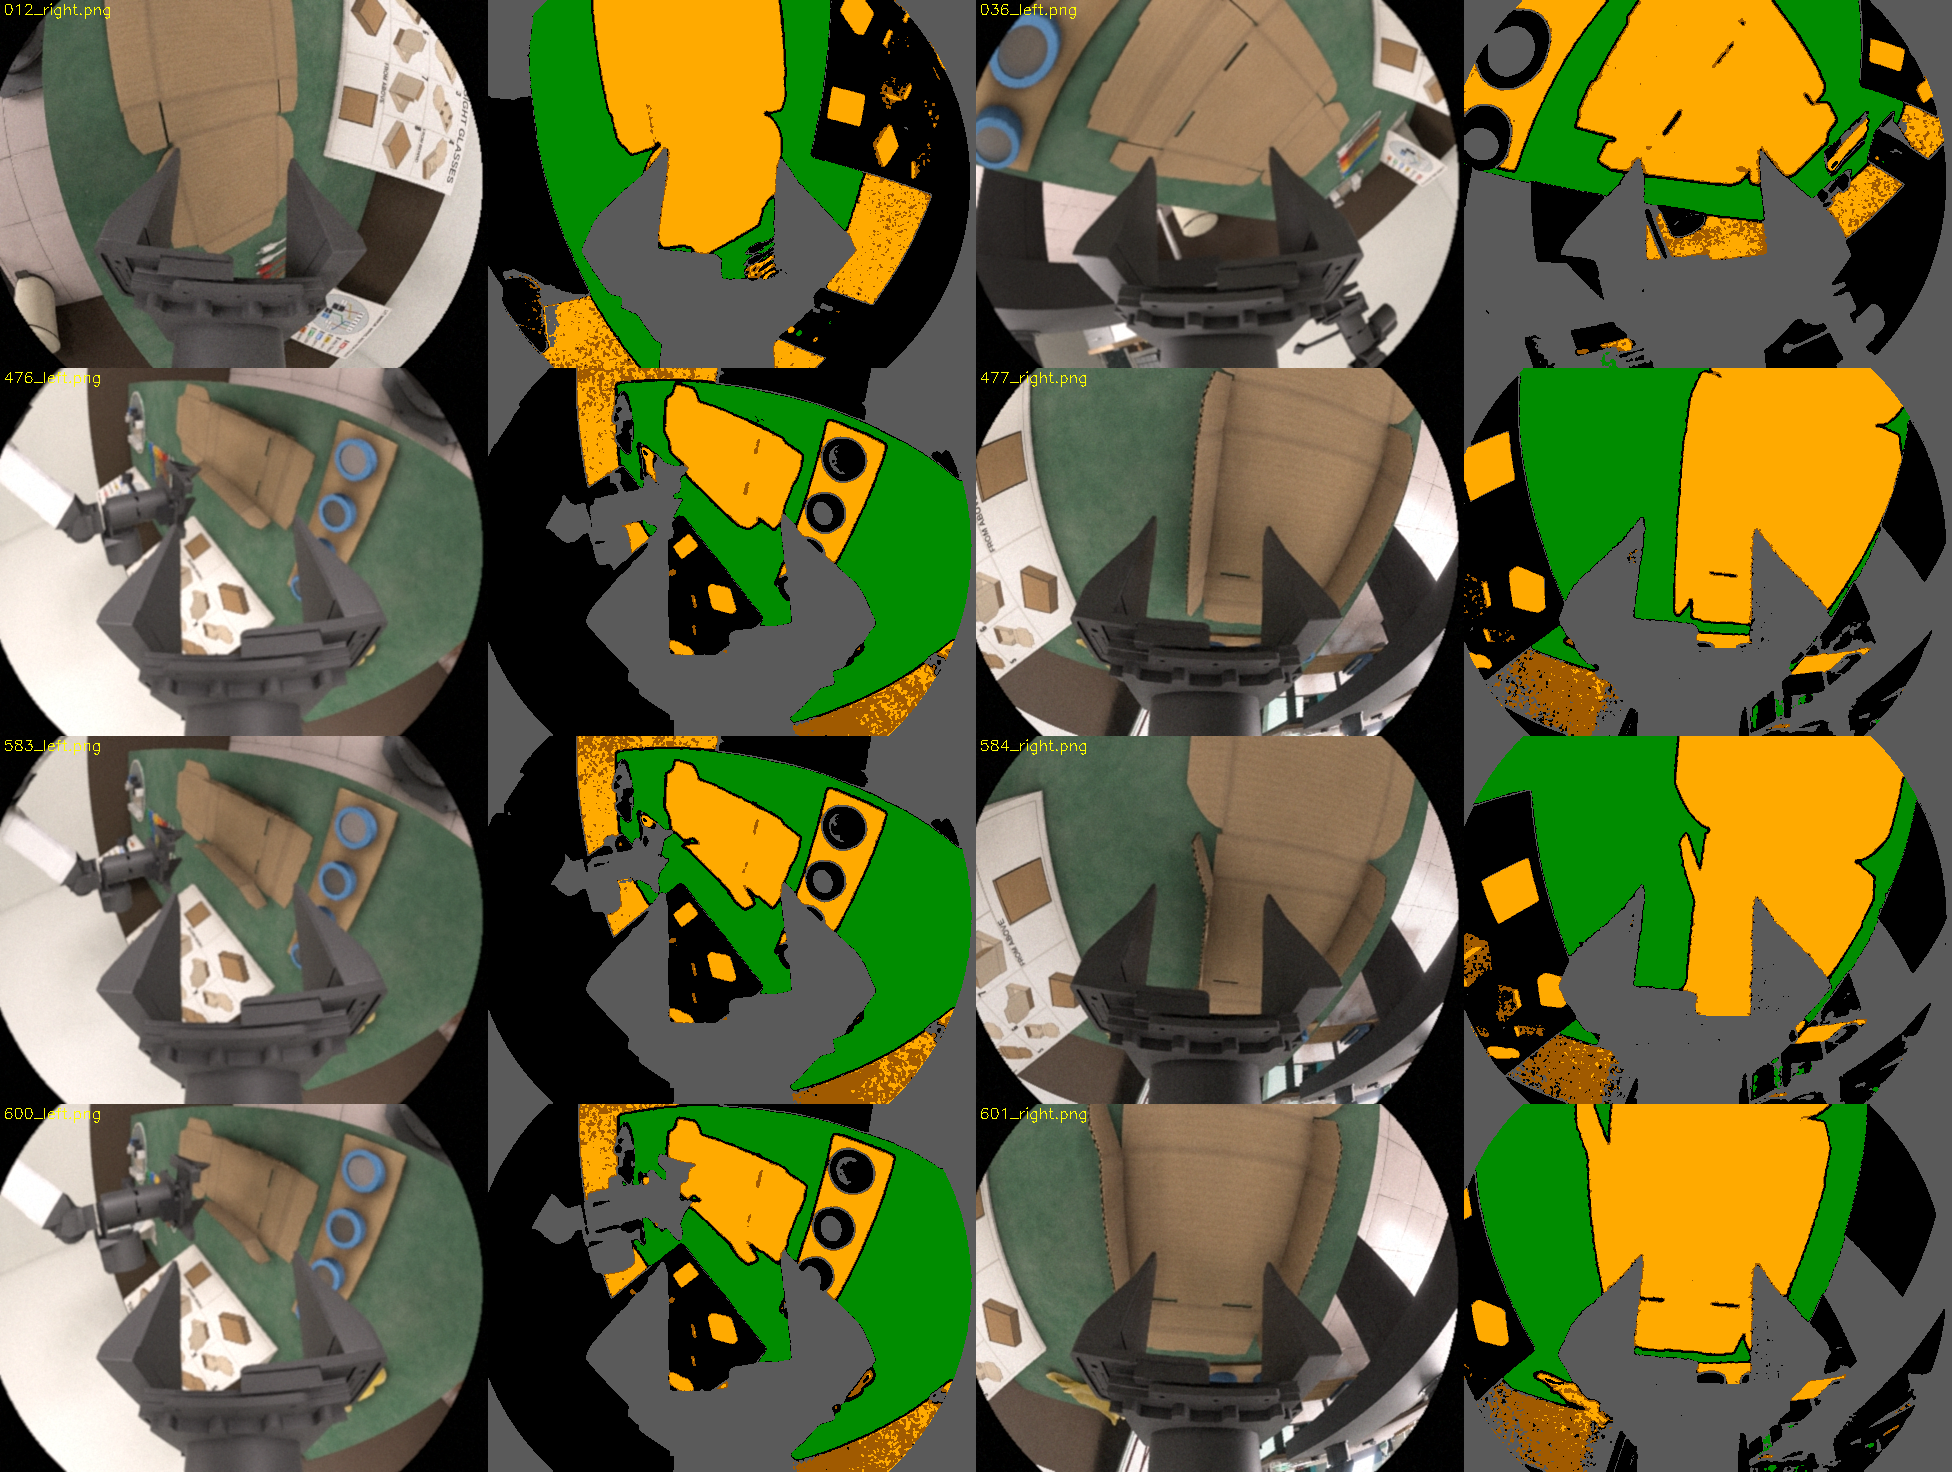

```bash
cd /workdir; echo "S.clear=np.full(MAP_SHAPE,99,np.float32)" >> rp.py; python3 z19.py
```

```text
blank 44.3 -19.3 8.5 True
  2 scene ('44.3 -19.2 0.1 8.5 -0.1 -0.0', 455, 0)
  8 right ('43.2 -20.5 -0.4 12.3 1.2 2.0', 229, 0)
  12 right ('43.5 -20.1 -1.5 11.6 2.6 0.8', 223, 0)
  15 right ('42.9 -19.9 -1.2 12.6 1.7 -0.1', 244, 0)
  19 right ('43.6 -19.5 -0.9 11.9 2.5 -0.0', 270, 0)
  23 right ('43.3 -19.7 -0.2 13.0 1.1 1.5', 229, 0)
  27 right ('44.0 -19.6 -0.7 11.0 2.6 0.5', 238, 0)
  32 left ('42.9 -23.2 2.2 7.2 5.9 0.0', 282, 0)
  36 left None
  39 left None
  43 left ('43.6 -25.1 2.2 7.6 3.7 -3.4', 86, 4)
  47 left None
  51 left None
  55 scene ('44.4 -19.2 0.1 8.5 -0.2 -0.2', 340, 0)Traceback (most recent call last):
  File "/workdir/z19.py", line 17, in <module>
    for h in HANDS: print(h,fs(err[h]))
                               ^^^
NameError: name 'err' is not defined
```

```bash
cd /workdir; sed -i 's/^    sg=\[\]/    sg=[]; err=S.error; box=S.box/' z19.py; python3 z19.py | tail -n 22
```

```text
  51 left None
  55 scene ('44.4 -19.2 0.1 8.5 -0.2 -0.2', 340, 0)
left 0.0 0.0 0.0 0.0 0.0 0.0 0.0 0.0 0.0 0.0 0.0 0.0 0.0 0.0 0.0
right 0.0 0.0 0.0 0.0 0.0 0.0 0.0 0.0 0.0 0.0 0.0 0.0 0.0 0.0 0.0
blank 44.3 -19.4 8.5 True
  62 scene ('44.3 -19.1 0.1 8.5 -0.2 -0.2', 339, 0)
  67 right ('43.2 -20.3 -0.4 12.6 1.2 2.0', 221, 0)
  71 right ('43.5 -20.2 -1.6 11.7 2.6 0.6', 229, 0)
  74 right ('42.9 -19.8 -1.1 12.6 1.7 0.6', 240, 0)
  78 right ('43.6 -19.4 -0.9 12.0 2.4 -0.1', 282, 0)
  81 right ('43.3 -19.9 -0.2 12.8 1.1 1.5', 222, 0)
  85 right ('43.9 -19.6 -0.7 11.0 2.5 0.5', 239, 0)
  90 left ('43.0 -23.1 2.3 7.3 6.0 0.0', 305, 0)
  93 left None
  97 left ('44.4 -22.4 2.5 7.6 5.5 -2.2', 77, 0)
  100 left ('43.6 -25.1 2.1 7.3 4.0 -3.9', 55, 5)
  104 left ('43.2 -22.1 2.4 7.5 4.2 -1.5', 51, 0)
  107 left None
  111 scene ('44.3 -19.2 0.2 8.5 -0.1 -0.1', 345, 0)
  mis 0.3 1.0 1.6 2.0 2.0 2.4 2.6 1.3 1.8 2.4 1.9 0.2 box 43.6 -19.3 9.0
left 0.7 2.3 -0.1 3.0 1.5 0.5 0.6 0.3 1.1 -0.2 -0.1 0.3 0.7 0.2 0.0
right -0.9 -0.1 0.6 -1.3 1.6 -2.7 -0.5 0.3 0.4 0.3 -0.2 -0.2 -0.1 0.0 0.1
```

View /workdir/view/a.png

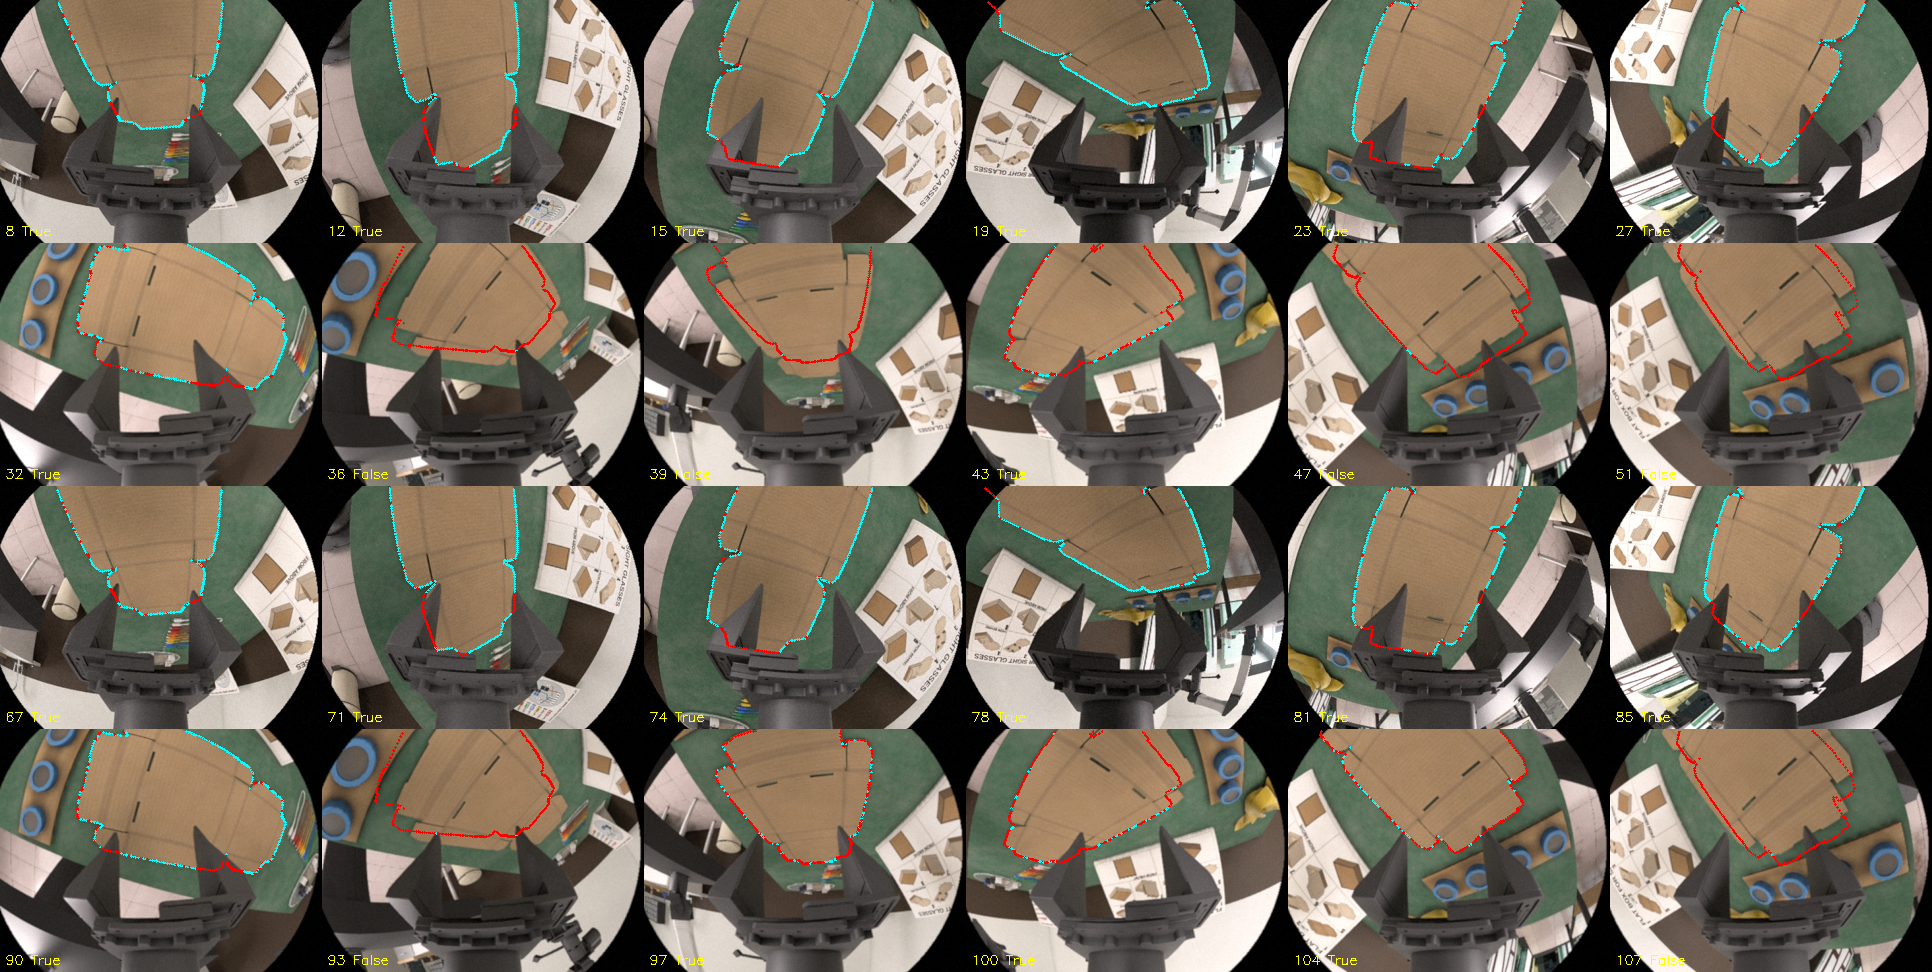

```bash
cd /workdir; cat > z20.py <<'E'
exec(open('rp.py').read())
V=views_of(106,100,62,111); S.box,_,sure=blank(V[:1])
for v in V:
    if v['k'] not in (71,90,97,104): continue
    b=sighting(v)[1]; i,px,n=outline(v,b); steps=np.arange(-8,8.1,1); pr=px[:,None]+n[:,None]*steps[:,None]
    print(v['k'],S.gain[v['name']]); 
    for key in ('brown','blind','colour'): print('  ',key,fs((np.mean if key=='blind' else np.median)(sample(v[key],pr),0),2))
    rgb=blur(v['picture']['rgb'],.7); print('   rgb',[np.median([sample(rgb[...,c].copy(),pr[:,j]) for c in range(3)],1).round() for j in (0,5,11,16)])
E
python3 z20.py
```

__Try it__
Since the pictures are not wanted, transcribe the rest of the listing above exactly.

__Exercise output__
```bash
cd /workdir; echo "S.clear=np.full(MAP_SHAPE,99,np.float32)" >> rp.py; python3 z19.py
```

```text
blank 44.3 -19.3 8.5 True
  2 scene ('44.3 -19.2 0.1 8.5 -0.1 -0.0', 455, 0)
  8 right ('43.2 -20.5 -0.4 12.3 1.2 2.0', 229, 0)
  12 right ('43.5 -20.1 -1.5 11.6 2.6 0.8', 223, 0)
  15 right ('42.9 -19.9 -1.2 12.6 1.7 -0.1', 244, 0)
  19 right ('43.6 -19.5 -0.9 11.9 2.5 -0.0', 270, 0)
  23 right ('43.3 -19.7 -0.2 13.0 1.1 1.5', 229, 0)
  27 right ('44.0 -19.6 -0.7 11.0 2.6 0.5', 238, 0)
  32 left ('42.9 -23.2 2.2 7.2 5.9 0.0', 282, 0)
  36 left None
  39 left None
  43 left ('43.6 -25.1 2.2 7.6 3.7 -3.4', 86, 4)
  47 left None
  51 left None
  55 scene ('44.4 -19.2 0.1 8.5 -0.2 -0.2', 340, 0)Traceback (most recent call last):
  File "/workdir/z19.py", line 17, in <module>
    for h in HANDS: print(h,fs(err[h]))
                               ^^^
NameError: name 'err' is not defined
```

```bash
cd /workdir; sed -i 's/^    sg=\[\]/    sg=[]; err=S.error; box=S.box/' z19.py; python3 z19.py | tail -n 22
```

```text
  51 left None
  55 scene ('44.4 -19.2 0.1 8.5 -0.2 -0.2', 340, 0)
left 0.0 0.0 0.0 0.0 0.0 0.0 0.0 0.0 0.0 0.0 0.0 0.0 0.0 0.0 0.0
right 0.0 0.0 0.0 0.0 0.0 0.0 0.0 0.0 0.0 0.0 0.0 0.0 0.0 0.0 0.0
blank 44.3 -19.4 8.5 True
  62 scene ('44.3 -19.1 0.1 8.5 -0.2 -0.2', 339, 0)
  67 right ('43.2 -20.3 -0.4 12.6 1.2 2.0', 221, 0)
  71 right ('43.5 -20.2 -1.6 11.7 2.6 0.6', 229, 0)
  74 right ('42.9 -19.8 -1.1 12.6 1.7 0.6', 240, 0)
  78 right ('43.6 -19.4 -0.9 12.0 2.4 -0.1', 282, 0)
  81 right ('43.3 -19.9 -0.2 12.8 1.1 1.5', 222, 0)
  85 right ('43.9 -19.6 -0.7 11.0 2.5 0.5', 239, 0)
  90 left ('43.0 -23.1 2.3 7.3 6.0 0.0', 305, 0)
  93 left None
  97 left ('44.4 -22.4 2.5 7.6 5.5 -2.2', 77, 0)
  100 left ('43.6 -25.1 2.1 7.3 4.0 -3.9', 55, 5)
  104 left ('43.2 -22.1 2.4 7.5 4.2 -1.5', 51, 0)
  107 left None
  111 scene ('44.3 -19.2 0.2 8.5 -0.1 -0.1', 345, 0)
  mis 0.3 1.0 1.6 2.0 2.0 2.4 2.6 1.3 1.8 2.4 1.9 0.2 box 43.6 -19.3 9.0
left 0.7 2.3 -0.1 3.0 1.5 0.5 0.6 0.3 1.1 -0.2 -0.1 0.3 0.7 0.2 0.0
right -0.9 -0.1 0.6 -1.3 1.6 -2.7 -0.5 0.3 0.4 0.3 -0.2 -0.2 -0.1 0.0 0.1
```

View /workdir/view/a.png


```bash
cd /workdir; cat > z20.py <<'E'
exec(open('rp.py').read())
V=views_of(106,100,62,111); S.box,_,sure=blank(V[:1])
for v in V:
    if v['k'] not in (71,90,97,104): continue
    b=sighting(v)[1]; i,px,n=outline(v,b); steps=np.arange(-8,8.1,1); pr=px[:,None]+n[:,None]*steps[:,None]
    print(v['k'],S.gain[v['name']]); 
    for key in ('brown','blind','colour'): print('  ',key,fs((np.mean if key=='blind' else np.median)(sample(v[key],pr),0),2))
    rgb=blur(v['picture']['rgb'],.7); print('   rgb',[np.median([sample(rgb[...,c].copy(),pr[:,j]) for c in range(3)],1).round() for j in (0,5,11,16)])
E
python3 z20.py
```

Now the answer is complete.